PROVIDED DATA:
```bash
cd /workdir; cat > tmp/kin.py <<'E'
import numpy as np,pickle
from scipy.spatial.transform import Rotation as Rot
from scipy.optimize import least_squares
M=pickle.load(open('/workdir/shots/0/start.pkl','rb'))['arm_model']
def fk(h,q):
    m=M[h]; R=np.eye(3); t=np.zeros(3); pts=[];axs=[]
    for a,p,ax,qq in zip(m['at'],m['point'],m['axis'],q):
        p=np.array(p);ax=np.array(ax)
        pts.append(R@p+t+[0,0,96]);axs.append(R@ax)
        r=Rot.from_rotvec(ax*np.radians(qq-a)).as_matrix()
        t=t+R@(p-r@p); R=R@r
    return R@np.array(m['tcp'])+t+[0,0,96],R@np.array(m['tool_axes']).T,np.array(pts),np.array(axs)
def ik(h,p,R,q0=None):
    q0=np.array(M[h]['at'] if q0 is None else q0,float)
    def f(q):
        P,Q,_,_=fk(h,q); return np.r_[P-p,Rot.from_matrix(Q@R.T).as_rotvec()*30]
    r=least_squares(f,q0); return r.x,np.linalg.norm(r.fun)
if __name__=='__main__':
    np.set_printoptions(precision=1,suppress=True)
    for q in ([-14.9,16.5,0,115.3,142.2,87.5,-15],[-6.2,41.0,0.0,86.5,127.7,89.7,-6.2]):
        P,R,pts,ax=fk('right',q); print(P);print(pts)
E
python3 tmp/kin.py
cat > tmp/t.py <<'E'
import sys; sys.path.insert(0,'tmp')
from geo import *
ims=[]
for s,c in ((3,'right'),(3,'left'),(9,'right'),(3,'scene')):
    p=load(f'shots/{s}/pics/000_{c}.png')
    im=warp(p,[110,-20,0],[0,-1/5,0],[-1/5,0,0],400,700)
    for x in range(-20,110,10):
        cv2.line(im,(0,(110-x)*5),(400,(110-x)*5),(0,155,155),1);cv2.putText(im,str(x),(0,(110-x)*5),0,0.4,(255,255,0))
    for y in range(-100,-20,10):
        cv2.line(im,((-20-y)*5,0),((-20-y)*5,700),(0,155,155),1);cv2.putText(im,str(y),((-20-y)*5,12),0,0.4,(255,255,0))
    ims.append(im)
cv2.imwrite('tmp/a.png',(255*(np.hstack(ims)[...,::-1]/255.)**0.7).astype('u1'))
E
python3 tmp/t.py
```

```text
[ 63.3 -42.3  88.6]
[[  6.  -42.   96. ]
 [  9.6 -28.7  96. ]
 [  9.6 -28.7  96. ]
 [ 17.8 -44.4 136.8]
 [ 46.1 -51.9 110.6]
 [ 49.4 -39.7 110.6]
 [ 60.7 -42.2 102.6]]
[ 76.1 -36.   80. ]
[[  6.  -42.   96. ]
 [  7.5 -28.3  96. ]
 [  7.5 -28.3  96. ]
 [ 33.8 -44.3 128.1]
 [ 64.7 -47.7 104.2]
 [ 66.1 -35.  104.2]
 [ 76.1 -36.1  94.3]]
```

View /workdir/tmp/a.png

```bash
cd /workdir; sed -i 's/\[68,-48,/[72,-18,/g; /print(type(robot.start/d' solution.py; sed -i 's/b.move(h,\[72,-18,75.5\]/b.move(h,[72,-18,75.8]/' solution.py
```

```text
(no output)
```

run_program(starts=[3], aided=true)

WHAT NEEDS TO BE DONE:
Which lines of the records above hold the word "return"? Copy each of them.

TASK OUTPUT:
    return R@np.array(m['tcp'])+t+[0,0,96],R@np.array(m['tool_axes']).T,np.array(pts),np.array(axs)
        P,Q,_,_=fk(h,q); return np.r_[P-p,Rot.from_matrix(Q@R.T).as_rotvec()*30]
    r=least_squares(f,q0); return r.x,np.linalg.norm(r.fun)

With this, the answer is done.